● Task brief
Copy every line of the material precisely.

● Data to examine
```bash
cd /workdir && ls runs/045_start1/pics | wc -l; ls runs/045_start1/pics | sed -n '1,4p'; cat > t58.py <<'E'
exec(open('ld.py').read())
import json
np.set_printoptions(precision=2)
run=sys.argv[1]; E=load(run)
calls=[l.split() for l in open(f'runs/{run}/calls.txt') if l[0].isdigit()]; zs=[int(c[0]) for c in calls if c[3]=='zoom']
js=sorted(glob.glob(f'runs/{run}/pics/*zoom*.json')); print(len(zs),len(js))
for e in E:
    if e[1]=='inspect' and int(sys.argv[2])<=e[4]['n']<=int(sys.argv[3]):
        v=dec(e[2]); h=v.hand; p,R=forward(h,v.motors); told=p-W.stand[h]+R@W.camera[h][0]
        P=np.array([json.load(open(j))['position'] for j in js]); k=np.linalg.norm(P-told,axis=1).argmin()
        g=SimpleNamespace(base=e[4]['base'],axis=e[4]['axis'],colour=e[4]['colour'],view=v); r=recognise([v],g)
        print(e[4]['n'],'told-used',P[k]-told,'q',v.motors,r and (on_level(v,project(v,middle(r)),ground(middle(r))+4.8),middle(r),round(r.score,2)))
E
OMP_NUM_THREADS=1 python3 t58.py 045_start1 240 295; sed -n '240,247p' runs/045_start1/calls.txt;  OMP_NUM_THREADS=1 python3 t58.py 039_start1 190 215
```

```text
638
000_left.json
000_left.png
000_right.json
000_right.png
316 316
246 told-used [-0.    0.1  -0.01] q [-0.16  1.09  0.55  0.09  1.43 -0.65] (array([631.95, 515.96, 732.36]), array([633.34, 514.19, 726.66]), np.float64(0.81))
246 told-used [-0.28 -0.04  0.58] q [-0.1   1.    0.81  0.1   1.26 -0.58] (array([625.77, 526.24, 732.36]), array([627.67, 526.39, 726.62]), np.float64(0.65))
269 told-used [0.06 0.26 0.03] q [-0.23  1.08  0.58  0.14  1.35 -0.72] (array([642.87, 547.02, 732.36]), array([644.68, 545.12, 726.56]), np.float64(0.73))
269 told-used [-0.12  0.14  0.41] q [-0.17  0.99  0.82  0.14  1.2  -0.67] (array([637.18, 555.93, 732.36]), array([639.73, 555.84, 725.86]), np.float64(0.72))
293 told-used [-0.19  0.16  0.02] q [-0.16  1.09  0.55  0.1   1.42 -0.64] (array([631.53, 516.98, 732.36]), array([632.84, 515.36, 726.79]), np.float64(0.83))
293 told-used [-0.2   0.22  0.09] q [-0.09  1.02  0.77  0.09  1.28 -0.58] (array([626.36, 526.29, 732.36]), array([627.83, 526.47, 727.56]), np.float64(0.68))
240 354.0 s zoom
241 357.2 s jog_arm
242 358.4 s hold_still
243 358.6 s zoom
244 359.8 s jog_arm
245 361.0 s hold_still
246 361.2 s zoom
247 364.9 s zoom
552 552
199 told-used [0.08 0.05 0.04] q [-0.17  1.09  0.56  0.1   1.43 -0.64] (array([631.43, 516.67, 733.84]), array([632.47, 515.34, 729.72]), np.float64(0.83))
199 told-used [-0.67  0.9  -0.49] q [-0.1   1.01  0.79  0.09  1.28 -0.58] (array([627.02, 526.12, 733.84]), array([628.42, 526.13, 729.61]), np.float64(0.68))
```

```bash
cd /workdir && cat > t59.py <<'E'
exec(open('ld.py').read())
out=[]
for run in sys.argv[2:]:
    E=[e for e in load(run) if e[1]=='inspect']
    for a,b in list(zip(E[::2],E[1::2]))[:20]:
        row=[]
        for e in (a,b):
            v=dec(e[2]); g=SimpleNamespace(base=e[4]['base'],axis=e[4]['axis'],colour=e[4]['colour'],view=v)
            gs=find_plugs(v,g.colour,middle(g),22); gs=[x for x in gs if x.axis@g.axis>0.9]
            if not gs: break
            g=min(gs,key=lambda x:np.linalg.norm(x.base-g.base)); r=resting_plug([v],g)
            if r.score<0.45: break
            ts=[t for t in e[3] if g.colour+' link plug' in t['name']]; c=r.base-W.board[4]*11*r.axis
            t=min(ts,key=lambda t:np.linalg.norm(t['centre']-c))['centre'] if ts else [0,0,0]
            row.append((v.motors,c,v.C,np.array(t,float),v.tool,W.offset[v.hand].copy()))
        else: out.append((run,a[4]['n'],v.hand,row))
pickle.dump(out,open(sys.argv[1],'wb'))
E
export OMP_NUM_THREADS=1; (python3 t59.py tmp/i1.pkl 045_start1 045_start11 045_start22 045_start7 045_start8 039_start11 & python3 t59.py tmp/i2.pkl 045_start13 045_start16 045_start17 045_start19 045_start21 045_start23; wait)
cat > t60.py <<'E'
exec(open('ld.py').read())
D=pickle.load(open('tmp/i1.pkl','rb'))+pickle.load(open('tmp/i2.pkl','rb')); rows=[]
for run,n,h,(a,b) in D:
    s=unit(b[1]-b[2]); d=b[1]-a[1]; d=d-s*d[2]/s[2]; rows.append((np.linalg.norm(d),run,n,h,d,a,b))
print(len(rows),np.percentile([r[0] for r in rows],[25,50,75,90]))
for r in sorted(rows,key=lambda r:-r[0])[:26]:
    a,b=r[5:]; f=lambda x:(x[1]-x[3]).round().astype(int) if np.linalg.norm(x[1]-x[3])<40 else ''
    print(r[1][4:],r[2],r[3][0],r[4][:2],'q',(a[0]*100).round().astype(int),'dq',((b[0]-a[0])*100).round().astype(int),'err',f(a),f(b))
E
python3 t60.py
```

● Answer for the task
```bash
cd /workdir && ls runs/045_start1/pics | wc -l; ls runs/045_start1/pics | sed -n '1,4p'; cat > t58.py <<'E'
exec(open('ld.py').read())
import json
np.set_printoptions(precision=2)
run=sys.argv[1]; E=load(run)
calls=[l.split() for l in open(f'runs/{run}/calls.txt') if l[0].isdigit()]; zs=[int(c[0]) for c in calls if c[3]=='zoom']
js=sorted(glob.glob(f'runs/{run}/pics/*zoom*.json')); print(len(zs),len(js))
for e in E:
    if e[1]=='inspect' and int(sys.argv[2])<=e[4]['n']<=int(sys.argv[3]):
        v=dec(e[2]); h=v.hand; p,R=forward(h,v.motors); told=p-W.stand[h]+R@W.camera[h][0]
        P=np.array([json.load(open(j))['position'] for j in js]); k=np.linalg.norm(P-told,axis=1).argmin()
        g=SimpleNamespace(base=e[4]['base'],axis=e[4]['axis'],colour=e[4]['colour'],view=v); r=recognise([v],g)
        print(e[4]['n'],'told-used',P[k]-told,'q',v.motors,r and (on_level(v,project(v,middle(r)),ground(middle(r))+4.8),middle(r),round(r.score,2)))
E
OMP_NUM_THREADS=1 python3 t58.py 045_start1 240 295; sed -n '240,247p' runs/045_start1/calls.txt;  OMP_NUM_THREADS=1 python3 t58.py 039_start1 190 215
```

```text
638
000_left.json
000_left.png
000_right.json
000_right.png
316 316
246 told-used [-0.    0.1  -0.01] q [-0.16  1.09  0.55  0.09  1.43 -0.65] (array([631.95, 515.96, 732.36]), array([633.34, 514.19, 726.66]), np.float64(0.81))
246 told-used [-0.28 -0.04  0.58] q [-0.1   1.    0.81  0.1   1.26 -0.58] (array([625.77, 526.24, 732.36]), array([627.67, 526.39, 726.62]), np.float64(0.65))
269 told-used [0.06 0.26 0.03] q [-0.23  1.08  0.58  0.14  1.35 -0.72] (array([642.87, 547.02, 732.36]), array([644.68, 545.12, 726.56]), np.float64(0.73))
269 told-used [-0.12  0.14  0.41] q [-0.17  0.99  0.82  0.14  1.2  -0.67] (array([637.18, 555.93, 732.36]), array([639.73, 555.84, 725.86]), np.float64(0.72))
293 told-used [-0.19  0.16  0.02] q [-0.16  1.09  0.55  0.1   1.42 -0.64] (array([631.53, 516.98, 732.36]), array([632.84, 515.36, 726.79]), np.float64(0.83))
293 told-used [-0.2   0.22  0.09] q [-0.09  1.02  0.77  0.09  1.28 -0.58] (array([626.36, 526.29, 732.36]), array([627.83, 526.47, 727.56]), np.float64(0.68))
240 354.0 s zoom
241 357.2 s jog_arm
242 358.4 s hold_still
243 358.6 s zoom
244 359.8 s jog_arm
245 361.0 s hold_still
246 361.2 s zoom
247 364.9 s zoom
552 552
199 told-used [0.08 0.05 0.04] q [-0.17  1.09  0.56  0.1   1.43 -0.64] (array([631.43, 516.67, 733.84]), array([632.47, 515.34, 729.72]), np.float64(0.83))
199 told-used [-0.67  0.9  -0.49] q [-0.1   1.01  0.79  0.09  1.28 -0.58] (array([627.02, 526.12, 733.84]), array([628.42, 526.13, 729.61]), np.float64(0.68))
```

```bash
cd /workdir && cat > t59.py <<'E'
exec(open('ld.py').read())
out=[]
for run in sys.argv[2:]:
    E=[e for e in load(run) if e[1]=='inspect']
    for a,b in list(zip(E[::2],E[1::2]))[:20]:
        row=[]
        for e in (a,b):
            v=dec(e[2]); g=SimpleNamespace(base=e[4]['base'],axis=e[4]['axis'],colour=e[4]['colour'],view=v)
            gs=find_plugs(v,g.colour,middle(g),22); gs=[x for x in gs if x.axis@g.axis>0.9]
            if not gs: break
            g=min(gs,key=lambda x:np.linalg.norm(x.base-g.base)); r=resting_plug([v],g)
            if r.score<0.45: break
            ts=[t for t in e[3] if g.colour+' link plug' in t['name']]; c=r.base-W.board[4]*11*r.axis
            t=min(ts,key=lambda t:np.linalg.norm(t['centre']-c))['centre'] if ts else [0,0,0]
            row.append((v.motors,c,v.C,np.array(t,float),v.tool,W.offset[v.hand].copy()))
        else: out.append((run,a[4]['n'],v.hand,row))
pickle.dump(out,open(sys.argv[1],'wb'))
E
export OMP_NUM_THREADS=1; (python3 t59.py tmp/i1.pkl 045_start1 045_start11 045_start22 045_start7 045_start8 039_start11 & python3 t59.py tmp/i2.pkl 045_start13 045_start16 045_start17 045_start19 045_start21 045_start23; wait)
cat > t60.py <<'E'
exec(open('ld.py').read())
D=pickle.load(open('tmp/i1.pkl','rb'))+pickle.load(open('tmp/i2.pkl','rb')); rows=[]
for run,n,h,(a,b) in D:
    s=unit(b[1]-b[2]); d=b[1]-a[1]; d=d-s*d[2]/s[2]; rows.append((np.linalg.norm(d),run,n,h,d,a,b))
print(len(rows),np.percentile([r[0] for r in rows],[25,50,75,90]))
for r in sorted(rows,key=lambda r:-r[0])[:26]:
    a,b=r[5:]; f=lambda x:(x[1]-x[3]).round().astype(int) if np.linalg.norm(x[1]-x[3])<40 else ''
    print(r[1][4:],r[2],r[3][0],r[4][:2],'q',(a[0]*100).round().astype(int),'dq',((b[0]-a[0])*100).round().astype(int),'err',f(a),f(b))
E
python3 t60.py
```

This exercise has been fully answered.